Students’ Responses to Teachers’ Comments
Spadiel and Stiggins’s study (1990) revealed how students misread and reacted to teachers’ comments (pp. 85-87).
“Needs to be more concise”
- Confusing. I need to know what the teacher means specifically.
- This is an obvious comment.
- I’m not Einstein. I can’t get everything right.
- I thought you wanted details and support.
- Define “concise.”
- Vague, vague.
“Be more specific”
- I tried and it didn’t pay off.
- It’s going to be too long then.
- I try, but I don’t know every fact.
- You be more specific.
“You haven’t really thought this through”
- That is a mean reply.
- I guess I blew it.
- How do you know what I thought.
“Try harder”
- I did try!
- Maybe I am trying as hard as I can.
- Baloney! You don’t know how hard I tried.
- This kind of comment makes me feel really bad and I’m frustrated!
Source: John C. Bean, Engaging Ideas: The Professor’s Guide to Integrating Writing, Critical Thinking, and Active Learning in the Classroom. San Francisco: Jossey-Bass
Publishers, 1996.
Writing-to-learn activities and strategies differ substantially in means and ends from traditional, formal writing. The following comparison highlights a few of these differences.

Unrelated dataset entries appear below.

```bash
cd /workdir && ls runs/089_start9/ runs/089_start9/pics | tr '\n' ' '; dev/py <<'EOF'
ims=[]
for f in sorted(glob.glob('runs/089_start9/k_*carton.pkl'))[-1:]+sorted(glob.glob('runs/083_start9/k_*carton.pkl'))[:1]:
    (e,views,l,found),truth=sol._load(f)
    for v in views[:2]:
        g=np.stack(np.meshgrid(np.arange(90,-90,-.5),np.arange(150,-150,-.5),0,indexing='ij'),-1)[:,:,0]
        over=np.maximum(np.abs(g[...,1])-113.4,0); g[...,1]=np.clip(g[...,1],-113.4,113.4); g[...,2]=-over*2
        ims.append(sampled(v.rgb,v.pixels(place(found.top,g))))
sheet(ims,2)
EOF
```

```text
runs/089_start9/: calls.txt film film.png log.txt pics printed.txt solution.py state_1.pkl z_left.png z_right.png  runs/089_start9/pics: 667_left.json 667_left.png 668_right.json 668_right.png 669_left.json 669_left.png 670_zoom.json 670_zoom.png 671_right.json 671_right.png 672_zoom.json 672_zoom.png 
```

| Traditional Assignments (Displaying Knowlege) | Writing to Learn (Processing Knowlege) |
| Conveys already “known” concepts or knowledge | Conveys thinking in process or discovery |
| Writing to test (is the student’s thinking right or wrong) | Writing to think (Intellectual engagement is goal; error is a natural part of learning) |
| Asks students to be sure about what they write (what’s your thesis?) | Allows students to voice and explore questions |
| Assigned as homework (often a relatively lengthy paper, report, or exam) | Process More Process (writing=thinking=more thought) |
| Students see writing assignments as penalty situations (writing is a burden and test of knowledge) | Assignments impromptu, often completed in class, may also be homework, often short (less than a page) |
| Graded on A/B/C/D/F basis by teacher (usually means heavy investment of teacher’s and student’s time) | Students see writing as a means or helpful to support thinking about new material |
| Focus on the grades, and what has already been learned, not the current process of learning | Usually ungraded, but credit given or not given based on clear criteria (i.e., less formal grading by teachers, and students focus on learning not grades) |
If writing IS thinking then constructing writing-to-learn activities serves our students’ learning by asking them to push beyond a surface understanding, by asking them to engage in a process of knowledge making, by asking them to think through a variety of perspectives, theories, or ideas, and by taking at least some responsibility for their own learning.